The posterior distribution is using Bayes' rule
$$
p(\theta | x ) = \frac{p(x | \theta) p(\theta)}{p(x)}
$$
The uncertainty of $\theta$ is given by $p(\theta | x )$, which, loosely speaking tells you the probability of $\theta$ being equal to certain values. From the posterior distribution, the variance can be computed, which is a reduced measure of how wide the distribution is, but cannot replace the distribution itself in quantifying the uncertainty in $\theta$, expect for simple analytical distributions, such as the normal distribution etc. Typically, if $p(x | \theta)$ is widened, that is, increasing variance in $x$, then $p(\theta | x )$ is also widened.
The MAP is
$$
\hat{\theta} = \text{argmax}_\theta p(\theta | x ) = \text{argmax}_\theta p(x | \theta) p(\theta)
$$
which is an point estimate of $\theta$. The uncertainty of this point estimate is similar to that of the maximum likelihood estimator.

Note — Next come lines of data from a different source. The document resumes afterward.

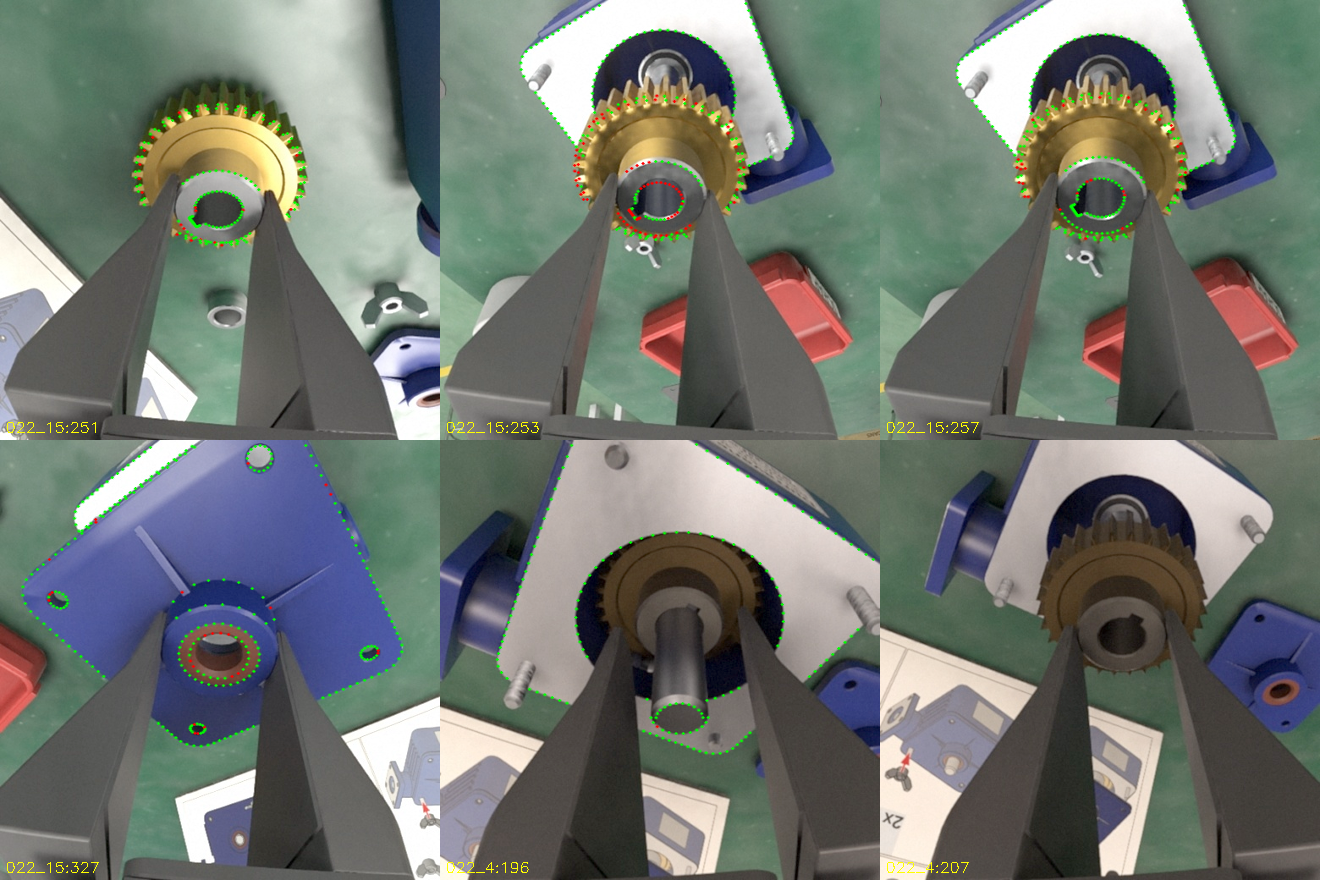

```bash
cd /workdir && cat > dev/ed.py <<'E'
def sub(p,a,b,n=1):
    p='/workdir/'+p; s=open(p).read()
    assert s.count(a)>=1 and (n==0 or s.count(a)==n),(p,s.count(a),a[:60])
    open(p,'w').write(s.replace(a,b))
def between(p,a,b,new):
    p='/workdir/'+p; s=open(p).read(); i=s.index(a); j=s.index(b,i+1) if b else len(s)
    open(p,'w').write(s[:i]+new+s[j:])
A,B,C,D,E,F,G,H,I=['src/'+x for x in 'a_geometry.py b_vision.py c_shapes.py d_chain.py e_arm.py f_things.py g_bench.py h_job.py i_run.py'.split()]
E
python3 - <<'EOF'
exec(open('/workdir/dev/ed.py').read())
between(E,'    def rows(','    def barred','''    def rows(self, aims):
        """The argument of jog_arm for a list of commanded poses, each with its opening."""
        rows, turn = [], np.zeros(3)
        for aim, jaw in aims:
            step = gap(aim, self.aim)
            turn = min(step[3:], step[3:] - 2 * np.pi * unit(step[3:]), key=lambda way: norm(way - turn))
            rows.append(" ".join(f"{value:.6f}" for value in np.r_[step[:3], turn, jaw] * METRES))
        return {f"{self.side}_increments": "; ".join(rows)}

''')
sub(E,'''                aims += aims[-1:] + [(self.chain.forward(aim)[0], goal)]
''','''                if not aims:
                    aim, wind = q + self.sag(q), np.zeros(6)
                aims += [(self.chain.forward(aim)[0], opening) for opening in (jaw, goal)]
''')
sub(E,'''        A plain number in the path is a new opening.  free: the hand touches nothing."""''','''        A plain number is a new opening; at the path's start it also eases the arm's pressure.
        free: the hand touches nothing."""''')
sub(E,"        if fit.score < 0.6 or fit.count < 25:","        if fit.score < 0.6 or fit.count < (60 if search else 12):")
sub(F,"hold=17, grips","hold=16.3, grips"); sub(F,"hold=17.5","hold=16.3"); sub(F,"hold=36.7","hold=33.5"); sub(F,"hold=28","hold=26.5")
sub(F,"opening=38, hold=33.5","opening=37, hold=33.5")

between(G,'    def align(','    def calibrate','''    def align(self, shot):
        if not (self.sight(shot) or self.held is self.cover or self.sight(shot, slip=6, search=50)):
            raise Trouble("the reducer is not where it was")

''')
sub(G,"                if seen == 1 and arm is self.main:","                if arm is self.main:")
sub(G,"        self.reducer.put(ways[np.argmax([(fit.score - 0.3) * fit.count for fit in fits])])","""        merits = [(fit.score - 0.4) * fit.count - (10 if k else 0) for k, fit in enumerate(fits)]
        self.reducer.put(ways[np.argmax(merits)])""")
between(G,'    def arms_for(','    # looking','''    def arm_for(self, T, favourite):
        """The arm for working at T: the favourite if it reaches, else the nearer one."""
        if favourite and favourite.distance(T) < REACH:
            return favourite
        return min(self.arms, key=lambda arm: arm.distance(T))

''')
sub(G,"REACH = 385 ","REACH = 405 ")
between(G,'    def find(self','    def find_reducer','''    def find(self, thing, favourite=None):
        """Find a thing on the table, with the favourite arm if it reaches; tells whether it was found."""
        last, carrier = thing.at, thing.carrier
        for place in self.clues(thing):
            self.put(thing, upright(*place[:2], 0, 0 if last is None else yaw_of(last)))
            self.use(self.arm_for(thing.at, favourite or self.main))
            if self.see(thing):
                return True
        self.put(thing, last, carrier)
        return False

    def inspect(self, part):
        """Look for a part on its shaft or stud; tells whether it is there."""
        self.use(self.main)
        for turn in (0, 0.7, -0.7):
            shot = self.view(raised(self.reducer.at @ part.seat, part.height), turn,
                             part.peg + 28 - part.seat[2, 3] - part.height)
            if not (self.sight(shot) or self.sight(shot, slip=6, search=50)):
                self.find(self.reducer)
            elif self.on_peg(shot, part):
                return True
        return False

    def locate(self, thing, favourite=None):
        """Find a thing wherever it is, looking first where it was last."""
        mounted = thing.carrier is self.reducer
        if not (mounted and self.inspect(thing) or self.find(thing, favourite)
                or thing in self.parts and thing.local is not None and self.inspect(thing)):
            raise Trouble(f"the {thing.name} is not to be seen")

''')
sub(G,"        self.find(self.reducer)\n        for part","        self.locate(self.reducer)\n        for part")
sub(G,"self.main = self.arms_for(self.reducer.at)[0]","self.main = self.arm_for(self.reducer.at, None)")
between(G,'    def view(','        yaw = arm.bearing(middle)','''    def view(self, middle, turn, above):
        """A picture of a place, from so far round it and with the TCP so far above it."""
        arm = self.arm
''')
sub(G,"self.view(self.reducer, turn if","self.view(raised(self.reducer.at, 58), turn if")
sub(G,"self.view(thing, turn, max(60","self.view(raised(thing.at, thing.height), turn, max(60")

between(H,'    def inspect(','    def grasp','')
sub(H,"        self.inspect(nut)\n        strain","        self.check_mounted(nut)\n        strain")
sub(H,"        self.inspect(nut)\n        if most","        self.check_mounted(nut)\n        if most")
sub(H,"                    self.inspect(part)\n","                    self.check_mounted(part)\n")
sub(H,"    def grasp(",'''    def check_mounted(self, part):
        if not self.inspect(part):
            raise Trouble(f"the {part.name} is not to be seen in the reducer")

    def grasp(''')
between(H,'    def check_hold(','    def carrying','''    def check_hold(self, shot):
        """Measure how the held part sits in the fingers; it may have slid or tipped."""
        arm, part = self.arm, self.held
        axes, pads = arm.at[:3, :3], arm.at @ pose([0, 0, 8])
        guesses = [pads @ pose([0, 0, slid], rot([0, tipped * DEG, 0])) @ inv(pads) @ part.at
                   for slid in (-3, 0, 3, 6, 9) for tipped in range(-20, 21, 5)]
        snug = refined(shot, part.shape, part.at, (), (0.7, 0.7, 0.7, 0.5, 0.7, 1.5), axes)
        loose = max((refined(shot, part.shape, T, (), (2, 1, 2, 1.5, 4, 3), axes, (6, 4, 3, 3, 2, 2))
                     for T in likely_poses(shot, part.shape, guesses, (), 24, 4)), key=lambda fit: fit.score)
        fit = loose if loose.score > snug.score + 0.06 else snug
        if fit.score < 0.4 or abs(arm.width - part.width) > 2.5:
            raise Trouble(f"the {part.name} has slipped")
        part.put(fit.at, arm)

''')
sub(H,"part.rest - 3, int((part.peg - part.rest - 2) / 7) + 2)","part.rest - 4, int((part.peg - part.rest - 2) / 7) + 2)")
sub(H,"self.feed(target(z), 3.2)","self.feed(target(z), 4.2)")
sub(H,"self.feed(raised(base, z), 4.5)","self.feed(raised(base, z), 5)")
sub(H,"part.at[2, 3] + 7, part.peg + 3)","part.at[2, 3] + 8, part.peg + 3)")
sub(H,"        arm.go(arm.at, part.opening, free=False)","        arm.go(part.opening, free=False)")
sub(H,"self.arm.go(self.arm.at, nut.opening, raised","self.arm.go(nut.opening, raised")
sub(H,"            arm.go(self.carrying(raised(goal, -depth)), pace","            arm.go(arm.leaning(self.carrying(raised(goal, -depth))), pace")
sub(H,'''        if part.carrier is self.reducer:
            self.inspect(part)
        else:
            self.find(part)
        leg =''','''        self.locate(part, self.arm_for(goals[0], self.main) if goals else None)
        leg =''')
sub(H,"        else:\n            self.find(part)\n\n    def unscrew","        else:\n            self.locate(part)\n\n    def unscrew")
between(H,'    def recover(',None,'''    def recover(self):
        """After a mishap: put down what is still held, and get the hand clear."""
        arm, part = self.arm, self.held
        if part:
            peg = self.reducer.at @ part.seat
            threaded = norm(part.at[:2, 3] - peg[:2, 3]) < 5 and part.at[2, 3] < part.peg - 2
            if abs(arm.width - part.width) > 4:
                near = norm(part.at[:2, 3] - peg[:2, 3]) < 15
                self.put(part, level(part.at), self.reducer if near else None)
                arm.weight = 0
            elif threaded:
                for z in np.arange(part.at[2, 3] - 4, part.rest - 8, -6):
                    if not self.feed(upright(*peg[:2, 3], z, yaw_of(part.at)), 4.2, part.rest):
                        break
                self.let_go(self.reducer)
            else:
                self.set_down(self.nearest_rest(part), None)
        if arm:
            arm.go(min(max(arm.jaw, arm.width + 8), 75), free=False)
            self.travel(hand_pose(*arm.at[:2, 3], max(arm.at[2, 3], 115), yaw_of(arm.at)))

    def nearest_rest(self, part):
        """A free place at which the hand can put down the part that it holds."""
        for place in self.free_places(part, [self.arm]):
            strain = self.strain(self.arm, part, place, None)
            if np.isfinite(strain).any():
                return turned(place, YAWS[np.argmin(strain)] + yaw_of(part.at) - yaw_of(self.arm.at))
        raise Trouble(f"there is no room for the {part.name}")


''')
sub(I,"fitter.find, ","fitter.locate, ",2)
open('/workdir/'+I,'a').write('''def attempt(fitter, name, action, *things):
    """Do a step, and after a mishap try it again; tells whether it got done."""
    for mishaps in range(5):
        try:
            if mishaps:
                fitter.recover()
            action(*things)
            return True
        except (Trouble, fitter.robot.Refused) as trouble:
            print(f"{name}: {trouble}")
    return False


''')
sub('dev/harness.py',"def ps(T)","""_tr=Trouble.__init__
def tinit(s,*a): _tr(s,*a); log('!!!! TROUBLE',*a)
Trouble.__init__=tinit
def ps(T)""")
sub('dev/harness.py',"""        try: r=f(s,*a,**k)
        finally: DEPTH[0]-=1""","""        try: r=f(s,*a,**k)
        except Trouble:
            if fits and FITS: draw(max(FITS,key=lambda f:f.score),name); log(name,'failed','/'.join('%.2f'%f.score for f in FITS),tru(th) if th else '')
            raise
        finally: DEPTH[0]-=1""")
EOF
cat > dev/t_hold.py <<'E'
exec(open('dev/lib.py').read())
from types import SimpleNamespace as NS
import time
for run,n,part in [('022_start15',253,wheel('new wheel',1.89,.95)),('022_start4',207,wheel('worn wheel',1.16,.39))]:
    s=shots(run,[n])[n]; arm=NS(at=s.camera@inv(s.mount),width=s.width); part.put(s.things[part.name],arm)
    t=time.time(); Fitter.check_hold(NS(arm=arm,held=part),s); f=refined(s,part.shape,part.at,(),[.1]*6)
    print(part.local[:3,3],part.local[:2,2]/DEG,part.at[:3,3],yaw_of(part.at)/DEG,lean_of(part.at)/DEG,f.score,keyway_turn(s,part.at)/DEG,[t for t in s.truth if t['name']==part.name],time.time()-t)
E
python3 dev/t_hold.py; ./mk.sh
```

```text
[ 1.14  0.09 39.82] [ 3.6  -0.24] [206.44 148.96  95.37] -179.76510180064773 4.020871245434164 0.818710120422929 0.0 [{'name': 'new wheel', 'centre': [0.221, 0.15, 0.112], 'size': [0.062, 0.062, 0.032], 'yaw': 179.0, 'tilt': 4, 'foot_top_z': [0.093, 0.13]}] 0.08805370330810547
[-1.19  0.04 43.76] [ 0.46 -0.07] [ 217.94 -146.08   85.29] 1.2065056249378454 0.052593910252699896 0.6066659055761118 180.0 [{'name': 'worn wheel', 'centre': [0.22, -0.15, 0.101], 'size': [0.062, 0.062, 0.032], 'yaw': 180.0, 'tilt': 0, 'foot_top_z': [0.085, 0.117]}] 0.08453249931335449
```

Both these methods assume that the model $p(x|\theta)$ describing the data is "correct". That is, statements made about the estimates should be: "assuming that the data follow our model, $p(\theta|x)$ is our estimate of the uncertainty in $\theta$". This is not the same as stating that the data is truly described by the model. However, if the data follow some other model, the estimated posterior distribution is typically wider than an estimated posterior distribution with data that follows our assumed model better. But then it is a discussion about appropriate models, which is another topic.